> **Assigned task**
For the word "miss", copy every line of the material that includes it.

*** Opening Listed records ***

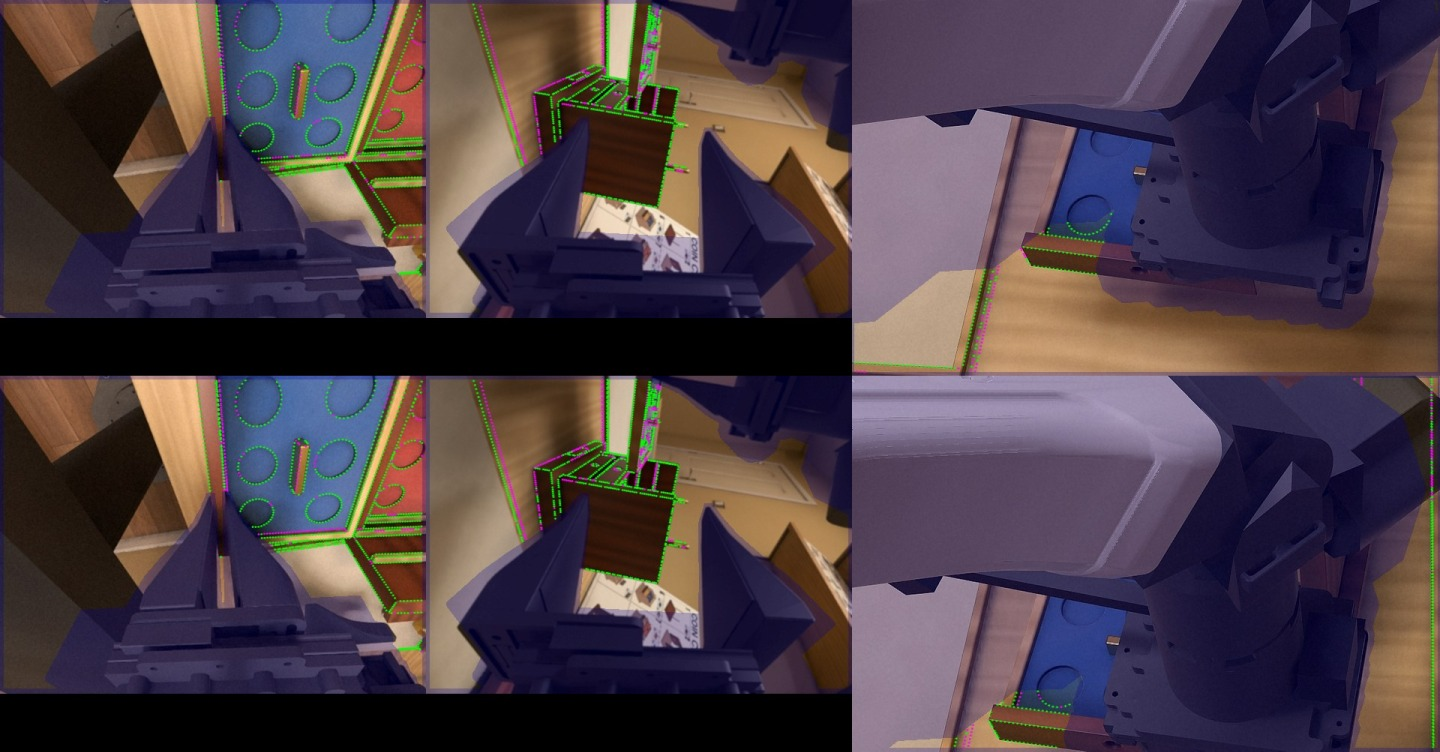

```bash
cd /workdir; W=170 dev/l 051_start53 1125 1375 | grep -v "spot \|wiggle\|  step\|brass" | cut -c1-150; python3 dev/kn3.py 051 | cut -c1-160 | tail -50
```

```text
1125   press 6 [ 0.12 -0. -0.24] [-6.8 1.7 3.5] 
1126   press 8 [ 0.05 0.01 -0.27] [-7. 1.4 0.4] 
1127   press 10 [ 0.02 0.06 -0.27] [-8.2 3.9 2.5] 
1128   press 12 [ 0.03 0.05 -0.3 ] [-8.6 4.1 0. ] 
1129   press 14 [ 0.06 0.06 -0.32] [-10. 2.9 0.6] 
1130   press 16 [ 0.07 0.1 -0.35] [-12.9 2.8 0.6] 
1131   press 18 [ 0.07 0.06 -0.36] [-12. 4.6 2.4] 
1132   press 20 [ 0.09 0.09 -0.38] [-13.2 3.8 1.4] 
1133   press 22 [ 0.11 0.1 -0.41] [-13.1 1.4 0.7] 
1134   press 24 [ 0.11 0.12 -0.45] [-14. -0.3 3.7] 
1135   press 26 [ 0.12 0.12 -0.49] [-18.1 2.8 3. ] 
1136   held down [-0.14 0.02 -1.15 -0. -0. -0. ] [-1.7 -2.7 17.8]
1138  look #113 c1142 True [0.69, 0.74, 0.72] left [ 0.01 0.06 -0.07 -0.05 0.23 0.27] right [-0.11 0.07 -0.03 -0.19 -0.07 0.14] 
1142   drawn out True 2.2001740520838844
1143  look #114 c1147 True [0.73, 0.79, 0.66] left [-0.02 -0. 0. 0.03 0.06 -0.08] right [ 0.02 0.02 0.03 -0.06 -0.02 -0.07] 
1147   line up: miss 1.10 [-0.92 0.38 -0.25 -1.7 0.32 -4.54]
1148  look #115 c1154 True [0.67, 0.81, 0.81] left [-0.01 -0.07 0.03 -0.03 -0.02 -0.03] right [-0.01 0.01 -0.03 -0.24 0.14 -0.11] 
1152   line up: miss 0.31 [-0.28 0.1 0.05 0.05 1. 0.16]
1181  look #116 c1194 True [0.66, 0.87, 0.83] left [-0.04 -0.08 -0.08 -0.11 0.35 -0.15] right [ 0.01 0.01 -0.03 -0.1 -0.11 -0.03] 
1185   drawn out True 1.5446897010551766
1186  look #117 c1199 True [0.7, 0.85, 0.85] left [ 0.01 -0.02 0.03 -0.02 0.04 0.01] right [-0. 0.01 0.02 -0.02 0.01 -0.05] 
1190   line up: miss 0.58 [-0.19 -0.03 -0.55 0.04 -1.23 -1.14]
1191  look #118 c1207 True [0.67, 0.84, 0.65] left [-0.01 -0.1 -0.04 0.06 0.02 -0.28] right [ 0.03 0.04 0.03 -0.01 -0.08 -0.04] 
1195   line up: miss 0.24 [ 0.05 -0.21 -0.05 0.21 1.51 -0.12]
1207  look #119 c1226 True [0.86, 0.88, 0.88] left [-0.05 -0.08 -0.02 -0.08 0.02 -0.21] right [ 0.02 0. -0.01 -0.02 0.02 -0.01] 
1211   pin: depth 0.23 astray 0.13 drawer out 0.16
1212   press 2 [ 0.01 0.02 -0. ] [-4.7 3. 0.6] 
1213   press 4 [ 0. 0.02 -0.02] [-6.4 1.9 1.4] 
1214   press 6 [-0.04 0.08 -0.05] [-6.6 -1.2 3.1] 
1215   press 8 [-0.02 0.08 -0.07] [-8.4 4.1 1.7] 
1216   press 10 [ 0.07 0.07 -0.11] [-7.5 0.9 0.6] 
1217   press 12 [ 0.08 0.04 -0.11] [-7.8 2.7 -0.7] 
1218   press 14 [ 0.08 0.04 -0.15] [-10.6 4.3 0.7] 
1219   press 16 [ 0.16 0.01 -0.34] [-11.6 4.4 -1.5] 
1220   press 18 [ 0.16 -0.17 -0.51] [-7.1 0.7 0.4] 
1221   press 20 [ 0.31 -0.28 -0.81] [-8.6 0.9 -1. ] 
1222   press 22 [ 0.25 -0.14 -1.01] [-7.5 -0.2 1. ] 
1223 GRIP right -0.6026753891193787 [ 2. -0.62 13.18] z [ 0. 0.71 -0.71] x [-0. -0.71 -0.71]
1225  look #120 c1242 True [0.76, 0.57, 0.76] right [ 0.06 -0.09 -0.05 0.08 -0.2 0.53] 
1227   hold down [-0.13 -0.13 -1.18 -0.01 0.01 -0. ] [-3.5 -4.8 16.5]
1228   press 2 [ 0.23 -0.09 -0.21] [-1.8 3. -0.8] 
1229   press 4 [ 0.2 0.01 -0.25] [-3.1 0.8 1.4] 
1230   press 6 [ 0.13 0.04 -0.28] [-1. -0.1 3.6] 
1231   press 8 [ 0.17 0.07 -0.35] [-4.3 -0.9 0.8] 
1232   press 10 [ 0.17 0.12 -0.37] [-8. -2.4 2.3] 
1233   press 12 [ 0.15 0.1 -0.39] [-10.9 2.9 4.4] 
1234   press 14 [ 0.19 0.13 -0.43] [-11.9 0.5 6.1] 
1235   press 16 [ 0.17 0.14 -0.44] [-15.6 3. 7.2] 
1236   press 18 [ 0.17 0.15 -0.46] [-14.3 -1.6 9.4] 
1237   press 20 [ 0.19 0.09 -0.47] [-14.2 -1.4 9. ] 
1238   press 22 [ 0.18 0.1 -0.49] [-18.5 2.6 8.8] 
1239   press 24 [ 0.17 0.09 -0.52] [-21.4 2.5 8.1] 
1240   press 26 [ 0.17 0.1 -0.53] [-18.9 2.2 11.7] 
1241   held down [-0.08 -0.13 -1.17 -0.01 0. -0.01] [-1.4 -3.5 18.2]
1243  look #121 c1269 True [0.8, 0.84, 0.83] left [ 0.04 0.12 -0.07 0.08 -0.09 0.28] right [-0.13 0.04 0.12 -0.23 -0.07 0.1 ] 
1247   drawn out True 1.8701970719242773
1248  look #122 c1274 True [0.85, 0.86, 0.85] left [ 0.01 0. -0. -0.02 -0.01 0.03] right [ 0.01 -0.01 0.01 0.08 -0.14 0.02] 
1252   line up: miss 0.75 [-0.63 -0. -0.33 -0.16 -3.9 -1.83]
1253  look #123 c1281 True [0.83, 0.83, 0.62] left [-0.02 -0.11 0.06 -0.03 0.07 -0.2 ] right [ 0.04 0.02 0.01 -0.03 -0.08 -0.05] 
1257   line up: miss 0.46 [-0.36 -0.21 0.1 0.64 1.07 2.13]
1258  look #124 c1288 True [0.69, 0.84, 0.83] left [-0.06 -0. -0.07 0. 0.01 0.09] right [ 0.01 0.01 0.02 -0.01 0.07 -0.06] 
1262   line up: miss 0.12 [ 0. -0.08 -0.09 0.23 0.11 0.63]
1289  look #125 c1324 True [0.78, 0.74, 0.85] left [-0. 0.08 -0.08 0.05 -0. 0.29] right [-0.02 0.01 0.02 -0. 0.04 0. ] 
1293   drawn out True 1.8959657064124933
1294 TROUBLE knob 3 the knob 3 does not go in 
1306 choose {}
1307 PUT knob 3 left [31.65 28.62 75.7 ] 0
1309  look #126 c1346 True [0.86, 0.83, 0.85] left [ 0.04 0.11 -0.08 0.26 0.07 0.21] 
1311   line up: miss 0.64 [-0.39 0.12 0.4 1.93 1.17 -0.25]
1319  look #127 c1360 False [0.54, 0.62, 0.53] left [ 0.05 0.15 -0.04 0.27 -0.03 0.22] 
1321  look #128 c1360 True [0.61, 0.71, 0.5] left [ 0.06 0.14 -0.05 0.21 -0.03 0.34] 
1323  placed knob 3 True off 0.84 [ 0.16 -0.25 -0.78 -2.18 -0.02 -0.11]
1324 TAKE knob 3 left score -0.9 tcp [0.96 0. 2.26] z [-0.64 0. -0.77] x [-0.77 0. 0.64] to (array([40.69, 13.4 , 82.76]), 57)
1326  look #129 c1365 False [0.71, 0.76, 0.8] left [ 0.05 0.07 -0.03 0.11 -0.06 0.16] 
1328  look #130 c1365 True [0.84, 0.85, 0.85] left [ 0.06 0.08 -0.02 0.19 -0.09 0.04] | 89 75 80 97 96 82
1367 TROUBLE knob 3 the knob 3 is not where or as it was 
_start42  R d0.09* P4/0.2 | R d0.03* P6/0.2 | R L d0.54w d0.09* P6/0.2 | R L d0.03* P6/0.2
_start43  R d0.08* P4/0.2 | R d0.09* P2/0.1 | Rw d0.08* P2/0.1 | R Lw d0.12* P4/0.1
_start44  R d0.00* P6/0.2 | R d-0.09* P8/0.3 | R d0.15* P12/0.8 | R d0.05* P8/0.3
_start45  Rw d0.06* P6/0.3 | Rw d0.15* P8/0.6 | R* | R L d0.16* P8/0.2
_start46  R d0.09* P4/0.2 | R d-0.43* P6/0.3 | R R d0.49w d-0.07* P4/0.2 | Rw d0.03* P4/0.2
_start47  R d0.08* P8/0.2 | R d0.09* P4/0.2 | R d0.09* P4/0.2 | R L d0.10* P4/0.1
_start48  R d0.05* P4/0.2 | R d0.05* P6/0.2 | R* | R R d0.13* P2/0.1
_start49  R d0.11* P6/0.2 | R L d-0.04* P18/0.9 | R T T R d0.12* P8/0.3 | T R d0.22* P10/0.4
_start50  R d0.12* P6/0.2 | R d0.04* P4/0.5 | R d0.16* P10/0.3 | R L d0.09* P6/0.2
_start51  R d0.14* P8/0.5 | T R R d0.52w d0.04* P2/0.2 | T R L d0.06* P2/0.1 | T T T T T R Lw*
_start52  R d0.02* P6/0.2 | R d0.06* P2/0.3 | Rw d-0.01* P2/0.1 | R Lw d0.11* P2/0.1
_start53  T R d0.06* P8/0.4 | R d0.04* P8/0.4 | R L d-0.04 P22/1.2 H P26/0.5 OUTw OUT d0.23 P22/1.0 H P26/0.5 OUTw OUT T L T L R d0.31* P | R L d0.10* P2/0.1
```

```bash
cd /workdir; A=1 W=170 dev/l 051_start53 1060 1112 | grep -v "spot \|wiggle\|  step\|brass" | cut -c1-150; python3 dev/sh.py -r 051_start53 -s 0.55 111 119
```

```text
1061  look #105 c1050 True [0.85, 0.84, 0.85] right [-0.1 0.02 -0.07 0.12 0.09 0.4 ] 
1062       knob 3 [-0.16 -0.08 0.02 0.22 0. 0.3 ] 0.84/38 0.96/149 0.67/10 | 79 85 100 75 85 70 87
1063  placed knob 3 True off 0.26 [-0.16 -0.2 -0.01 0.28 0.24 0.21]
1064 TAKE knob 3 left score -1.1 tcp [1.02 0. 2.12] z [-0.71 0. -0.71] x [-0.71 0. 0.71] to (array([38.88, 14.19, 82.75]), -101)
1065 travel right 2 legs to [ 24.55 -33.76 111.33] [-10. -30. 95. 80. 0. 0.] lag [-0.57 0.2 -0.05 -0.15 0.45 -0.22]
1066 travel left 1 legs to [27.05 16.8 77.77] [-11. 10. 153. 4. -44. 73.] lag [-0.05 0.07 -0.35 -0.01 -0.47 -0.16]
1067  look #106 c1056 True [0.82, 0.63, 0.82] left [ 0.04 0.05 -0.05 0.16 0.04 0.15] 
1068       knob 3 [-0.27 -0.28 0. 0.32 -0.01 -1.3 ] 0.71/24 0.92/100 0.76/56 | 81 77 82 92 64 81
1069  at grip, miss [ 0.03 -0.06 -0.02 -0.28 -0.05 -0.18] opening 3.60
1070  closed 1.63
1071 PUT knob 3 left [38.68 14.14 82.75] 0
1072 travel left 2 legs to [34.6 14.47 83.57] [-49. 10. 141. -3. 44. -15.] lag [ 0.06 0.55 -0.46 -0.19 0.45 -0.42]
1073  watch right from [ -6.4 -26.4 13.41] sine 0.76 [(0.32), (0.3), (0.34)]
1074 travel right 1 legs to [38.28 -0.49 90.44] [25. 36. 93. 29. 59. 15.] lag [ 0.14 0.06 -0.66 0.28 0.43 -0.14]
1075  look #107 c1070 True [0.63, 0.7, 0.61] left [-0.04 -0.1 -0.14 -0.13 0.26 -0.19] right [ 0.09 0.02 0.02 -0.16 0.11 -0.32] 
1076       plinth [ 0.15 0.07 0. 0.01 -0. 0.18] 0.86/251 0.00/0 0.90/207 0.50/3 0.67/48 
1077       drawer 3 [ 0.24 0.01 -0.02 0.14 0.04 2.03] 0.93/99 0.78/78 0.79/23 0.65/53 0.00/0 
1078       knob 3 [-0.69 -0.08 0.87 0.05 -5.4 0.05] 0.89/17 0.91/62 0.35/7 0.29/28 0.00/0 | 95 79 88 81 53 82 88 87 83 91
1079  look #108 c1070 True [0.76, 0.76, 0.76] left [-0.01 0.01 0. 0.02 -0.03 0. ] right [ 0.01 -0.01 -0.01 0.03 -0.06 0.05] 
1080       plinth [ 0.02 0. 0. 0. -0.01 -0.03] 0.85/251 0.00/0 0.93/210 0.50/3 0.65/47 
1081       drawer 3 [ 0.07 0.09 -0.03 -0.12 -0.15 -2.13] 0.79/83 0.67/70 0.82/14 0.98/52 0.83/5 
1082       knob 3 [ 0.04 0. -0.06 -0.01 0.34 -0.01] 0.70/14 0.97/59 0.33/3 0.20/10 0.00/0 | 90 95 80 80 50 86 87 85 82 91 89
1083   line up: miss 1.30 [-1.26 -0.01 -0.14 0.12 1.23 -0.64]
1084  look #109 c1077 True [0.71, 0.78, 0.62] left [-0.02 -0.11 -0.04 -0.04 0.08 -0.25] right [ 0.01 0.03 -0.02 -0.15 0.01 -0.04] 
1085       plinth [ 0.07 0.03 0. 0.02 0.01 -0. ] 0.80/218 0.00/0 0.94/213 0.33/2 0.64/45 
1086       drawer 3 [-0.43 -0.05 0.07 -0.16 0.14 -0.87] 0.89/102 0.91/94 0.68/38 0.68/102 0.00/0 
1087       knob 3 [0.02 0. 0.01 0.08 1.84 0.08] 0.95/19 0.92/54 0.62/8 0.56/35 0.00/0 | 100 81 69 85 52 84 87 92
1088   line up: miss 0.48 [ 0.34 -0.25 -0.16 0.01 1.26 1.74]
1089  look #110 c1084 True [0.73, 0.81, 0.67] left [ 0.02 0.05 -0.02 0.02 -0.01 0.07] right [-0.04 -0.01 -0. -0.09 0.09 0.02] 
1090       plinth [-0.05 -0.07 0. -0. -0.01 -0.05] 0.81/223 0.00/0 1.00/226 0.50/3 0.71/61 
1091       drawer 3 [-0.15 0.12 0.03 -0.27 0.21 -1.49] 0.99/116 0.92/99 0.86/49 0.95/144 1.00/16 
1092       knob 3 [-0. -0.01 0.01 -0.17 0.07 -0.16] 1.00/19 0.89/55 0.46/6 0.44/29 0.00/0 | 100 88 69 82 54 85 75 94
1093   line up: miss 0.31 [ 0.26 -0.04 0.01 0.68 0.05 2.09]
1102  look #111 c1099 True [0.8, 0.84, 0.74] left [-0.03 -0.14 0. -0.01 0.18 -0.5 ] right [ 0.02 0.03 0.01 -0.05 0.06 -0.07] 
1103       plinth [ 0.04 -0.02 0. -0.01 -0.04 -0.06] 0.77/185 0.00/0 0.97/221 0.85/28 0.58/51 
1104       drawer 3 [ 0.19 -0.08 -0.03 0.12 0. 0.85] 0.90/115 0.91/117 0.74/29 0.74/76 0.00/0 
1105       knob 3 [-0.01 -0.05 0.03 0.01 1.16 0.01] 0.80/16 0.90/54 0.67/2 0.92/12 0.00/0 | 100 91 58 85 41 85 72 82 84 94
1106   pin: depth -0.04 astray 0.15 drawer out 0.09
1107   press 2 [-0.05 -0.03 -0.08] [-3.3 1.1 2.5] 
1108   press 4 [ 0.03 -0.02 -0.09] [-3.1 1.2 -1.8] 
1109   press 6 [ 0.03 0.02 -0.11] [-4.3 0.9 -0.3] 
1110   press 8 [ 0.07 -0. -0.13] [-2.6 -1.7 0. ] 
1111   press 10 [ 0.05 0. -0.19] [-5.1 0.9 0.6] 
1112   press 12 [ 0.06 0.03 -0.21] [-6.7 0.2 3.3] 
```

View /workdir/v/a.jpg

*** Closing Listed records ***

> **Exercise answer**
1147   line up: miss 1.10 [-0.92 0.38 -0.25 -1.7 0.32 -4.54]
1152   line up: miss 0.31 [-0.28 0.1 0.05 0.05 1. 0.16]
1190   line up: miss 0.58 [-0.19 -0.03 -0.55 0.04 -1.23 -1.14]
1195   line up: miss 0.24 [ 0.05 -0.21 -0.05 0.21 1.51 -0.12]
1252   line up: miss 0.75 [-0.63 -0. -0.33 -0.16 -3.9 -1.83]
1257   line up: miss 0.46 [-0.36 -0.21 0.1 0.64 1.07 2.13]
1262   line up: miss 0.12 [ 0. -0.08 -0.09 0.23 0.11 0.63]
1311   line up: miss 0.64 [-0.39 0.12 0.4 1.93 1.17 -0.25]
1069  at grip, miss [ 0.03 -0.06 -0.02 -0.28 -0.05 -0.18] opening 3.60
1083   line up: miss 1.30 [-1.26 -0.01 -0.14 0.12 1.23 -0.64]
1088   line up: miss 0.48 [ 0.34 -0.25 -0.16 0.01 1.26 1.74]
1093   line up: miss 0.31 [ 0.26 -0.04 0.01 0.68 0.05 2.09]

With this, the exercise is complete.